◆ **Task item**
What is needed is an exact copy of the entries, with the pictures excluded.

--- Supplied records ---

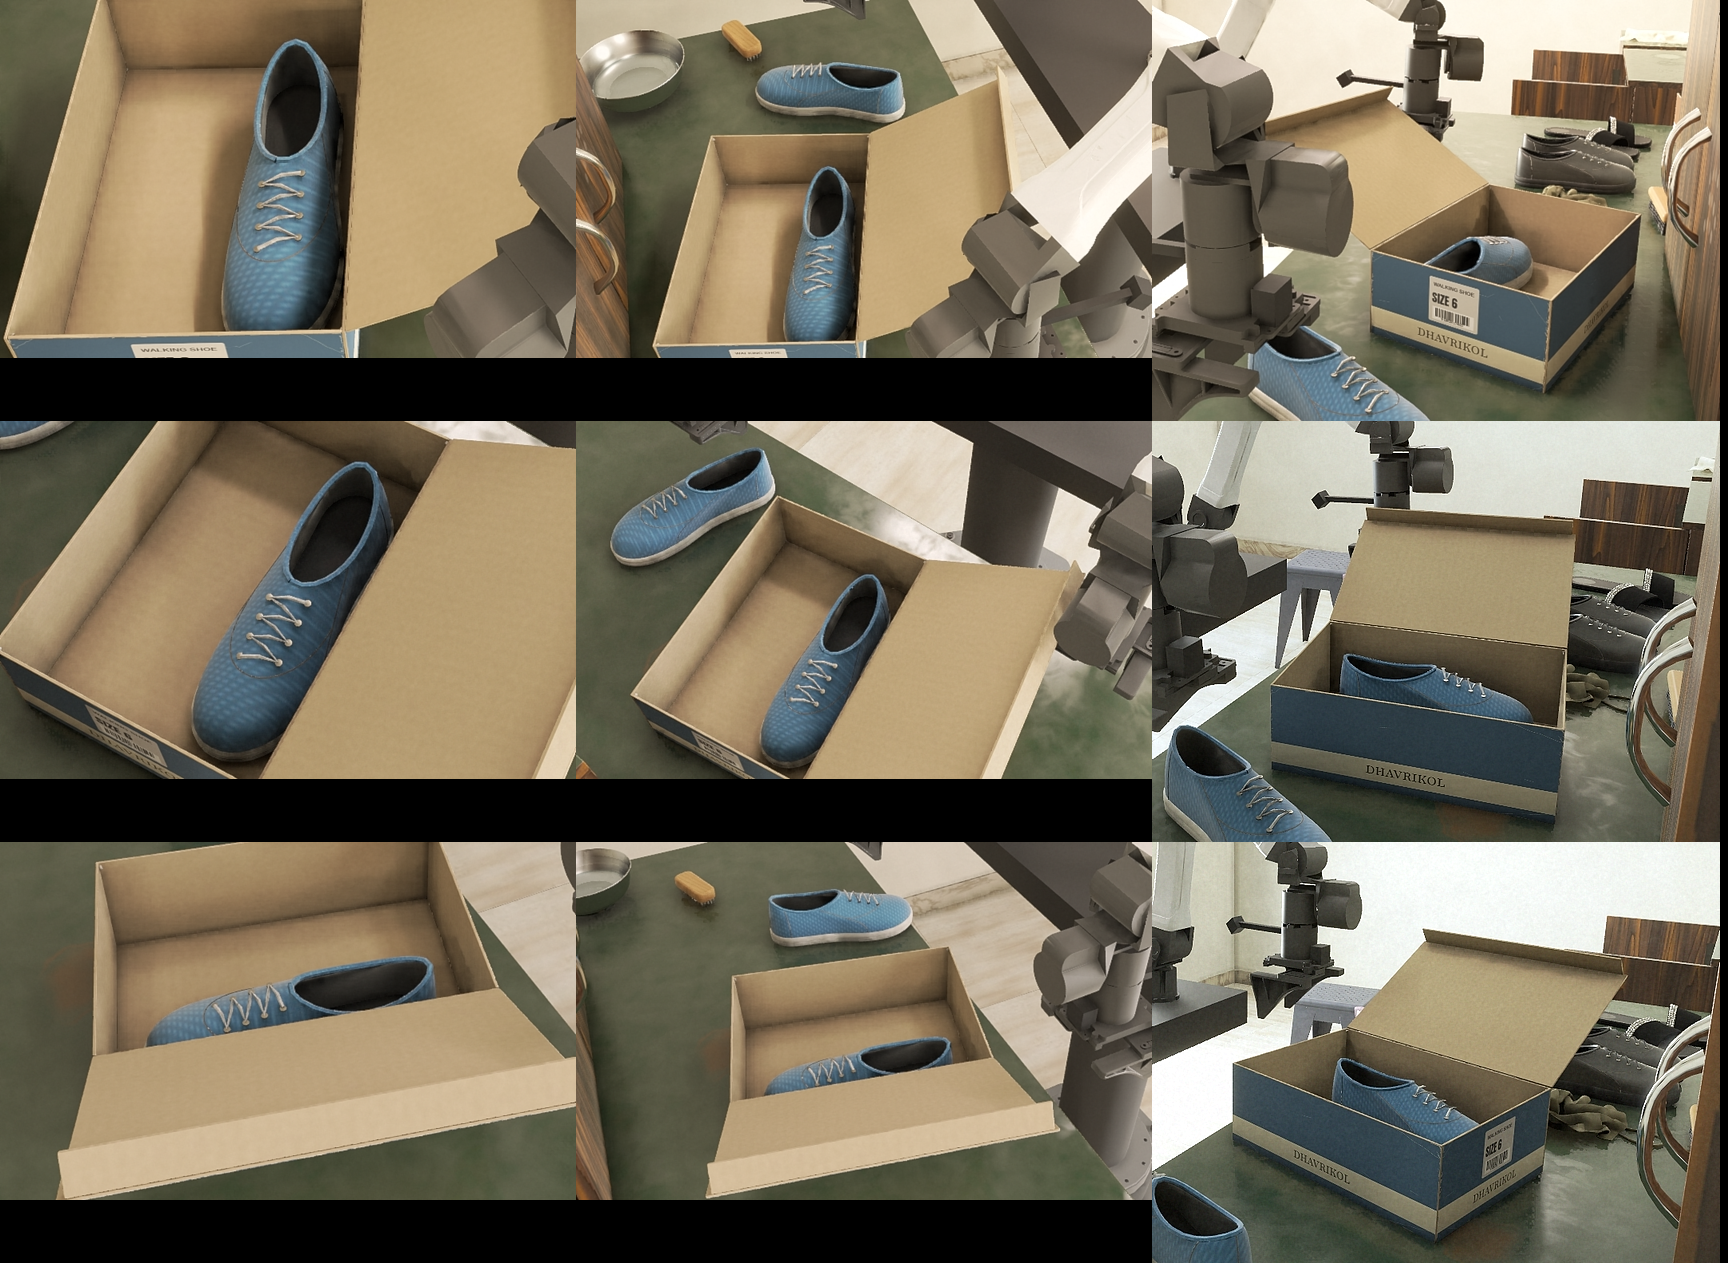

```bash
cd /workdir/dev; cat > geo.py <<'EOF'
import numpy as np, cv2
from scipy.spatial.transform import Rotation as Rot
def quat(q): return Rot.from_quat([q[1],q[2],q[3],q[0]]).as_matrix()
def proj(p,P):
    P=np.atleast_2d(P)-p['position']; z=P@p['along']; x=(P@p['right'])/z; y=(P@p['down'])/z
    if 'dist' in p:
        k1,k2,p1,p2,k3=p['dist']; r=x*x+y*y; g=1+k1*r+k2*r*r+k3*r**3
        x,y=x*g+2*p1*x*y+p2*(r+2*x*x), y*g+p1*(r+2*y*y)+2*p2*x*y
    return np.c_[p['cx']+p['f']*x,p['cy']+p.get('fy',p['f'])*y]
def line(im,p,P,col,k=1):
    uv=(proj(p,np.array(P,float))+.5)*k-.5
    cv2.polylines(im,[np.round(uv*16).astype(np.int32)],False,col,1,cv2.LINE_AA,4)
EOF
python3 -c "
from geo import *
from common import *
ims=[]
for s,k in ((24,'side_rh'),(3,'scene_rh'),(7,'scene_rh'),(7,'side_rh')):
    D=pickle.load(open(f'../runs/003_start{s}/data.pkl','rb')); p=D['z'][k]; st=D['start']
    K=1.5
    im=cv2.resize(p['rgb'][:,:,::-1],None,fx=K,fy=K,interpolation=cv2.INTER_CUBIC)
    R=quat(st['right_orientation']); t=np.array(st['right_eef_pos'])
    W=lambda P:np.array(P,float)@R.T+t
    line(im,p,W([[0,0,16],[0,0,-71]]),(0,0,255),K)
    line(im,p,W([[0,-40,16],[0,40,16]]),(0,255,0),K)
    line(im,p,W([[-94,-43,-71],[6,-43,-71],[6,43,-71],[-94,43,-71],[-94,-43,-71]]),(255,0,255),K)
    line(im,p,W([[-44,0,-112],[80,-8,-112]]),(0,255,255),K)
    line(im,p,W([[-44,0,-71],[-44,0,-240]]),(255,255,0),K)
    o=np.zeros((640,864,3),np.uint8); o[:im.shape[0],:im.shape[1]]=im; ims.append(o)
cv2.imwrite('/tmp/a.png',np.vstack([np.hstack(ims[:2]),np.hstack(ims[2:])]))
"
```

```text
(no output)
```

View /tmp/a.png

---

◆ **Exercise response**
```bash
cd /workdir/dev; cat > geo.py <<'EOF'
import numpy as np, cv2
from scipy.spatial.transform import Rotation as Rot
def quat(q): return Rot.from_quat([q[1],q[2],q[3],q[0]]).as_matrix()
def proj(p,P):
    P=np.atleast_2d(P)-p['position']; z=P@p['along']; x=(P@p['right'])/z; y=(P@p['down'])/z
    if 'dist' in p:
        k1,k2,p1,p2,k3=p['dist']; r=x*x+y*y; g=1+k1*r+k2*r*r+k3*r**3
        x,y=x*g+2*p1*x*y+p2*(r+2*x*x), y*g+p1*(r+2*y*y)+2*p2*x*y
    return np.c_[p['cx']+p['f']*x,p['cy']+p.get('fy',p['f'])*y]
def line(im,p,P,col,k=1):
    uv=(proj(p,np.array(P,float))+.5)*k-.5
    cv2.polylines(im,[np.round(uv*16).astype(np.int32)],False,col,1,cv2.LINE_AA,4)
EOF
python3 -c "
from geo import *
from common import *
ims=[]
for s,k in ((24,'side_rh'),(3,'scene_rh'),(7,'scene_rh'),(7,'side_rh')):
    D=pickle.load(open(f'../runs/003_start{s}/data.pkl','rb')); p=D['z'][k]; st=D['start']
    K=1.5
    im=cv2.resize(p['rgb'][:,:,::-1],None,fx=K,fy=K,interpolation=cv2.INTER_CUBIC)
    R=quat(st['right_orientation']); t=np.array(st['right_eef_pos'])
    W=lambda P:np.array(P,float)@R.T+t
    line(im,p,W([[0,0,16],[0,0,-71]]),(0,0,255),K)
    line(im,p,W([[0,-40,16],[0,40,16]]),(0,255,0),K)
    line(im,p,W([[-94,-43,-71],[6,-43,-71],[6,43,-71],[-94,43,-71],[-94,-43,-71]]),(255,0,255),K)
    line(im,p,W([[-44,0,-112],[80,-8,-112]]),(0,255,255),K)
    line(im,p,W([[-44,0,-71],[-44,0,-240]]),(255,255,0),K)
    o=np.zeros((640,864,3),np.uint8); o[:im.shape[0],:im.shape[1]]=im; ims.append(o)
cv2.imwrite('/tmp/a.png',np.vstack([np.hstack(ims[:2]),np.hstack(ims[2:])]))
"
```

```text
(no output)
```

View /tmp/a.png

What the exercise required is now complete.